I'd welcome your thoughts on the matter. Just as you say "indirectly we are", so it seems incumbent on us to protect ourselves by coming up with practicable solutions to the problem.
Well Tex, those are loaded questions. My involvement in the industry is technical, so it's a bit above my pay grade to analyze the business realities that exist. But I guess I don't mind sharing my opinions on the matter - just take them for what they are one guy's opinion.
First I want to make clear, Keyword SPAMmers are not selling anything, and their goal in life is to enhance Keyword/Phrase visibility to the Search Engines. This is the saturation metric I referred to above. If a member clicks on one of those links, they are linking to a legal and usually legitimate affiliate who likely has no idea his affiliate code is being used in this manner. The Spammer doesn't make a penny from clicks or sales from these postings, he's playing a completely different game. There is also another game that is played with these sorts of SPAM links and that is the spreading of malware. I do not know if that is what you have here or not, I'd have to open a few in a protected environment and see. So for our purposes, I am going to assume they are merely Keyword SPAMmers, which are FAR more common.

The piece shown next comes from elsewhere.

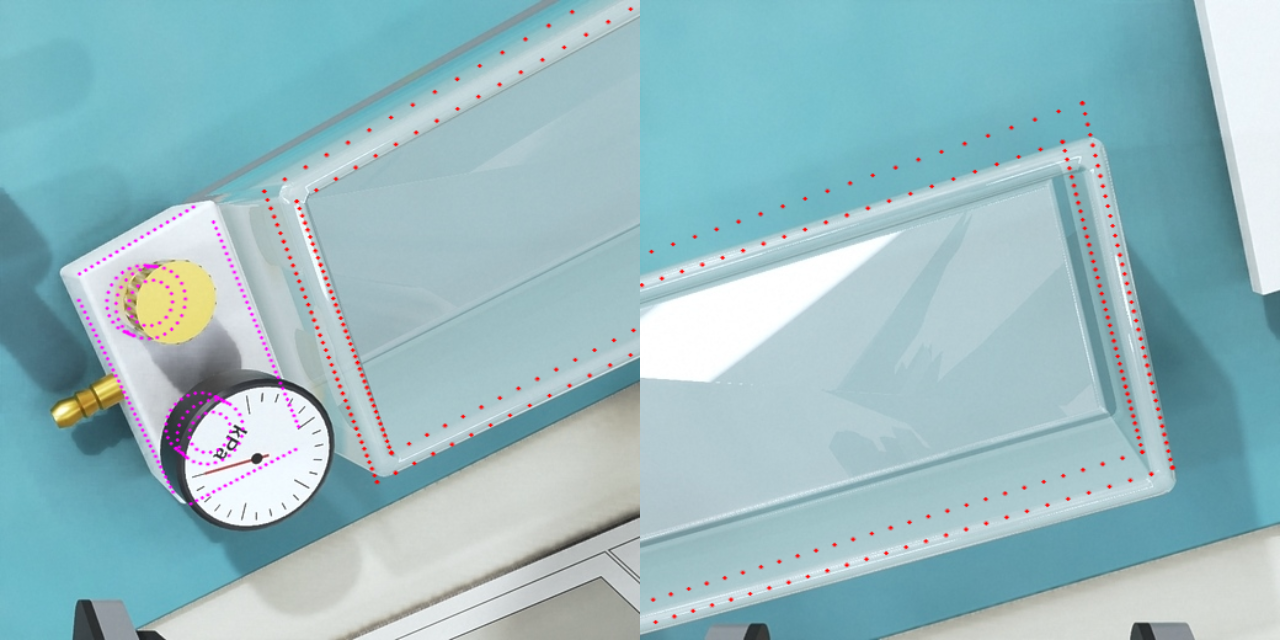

When I said "Indirectly us", try not to take that so literally. I mean that in the context of common surfer habits. There are two basic realities that allow these kind of low-lifes to exists, they are:- 90% of Internet net surfers will never go past the first or second page of search result in the search engines to find a product they are looking for. Less than 2% will ever travel past the 5th page in the results. On most search engines the default page given has 10 to 15 listings. This makes for an extremely short list of exposure for business to compete for.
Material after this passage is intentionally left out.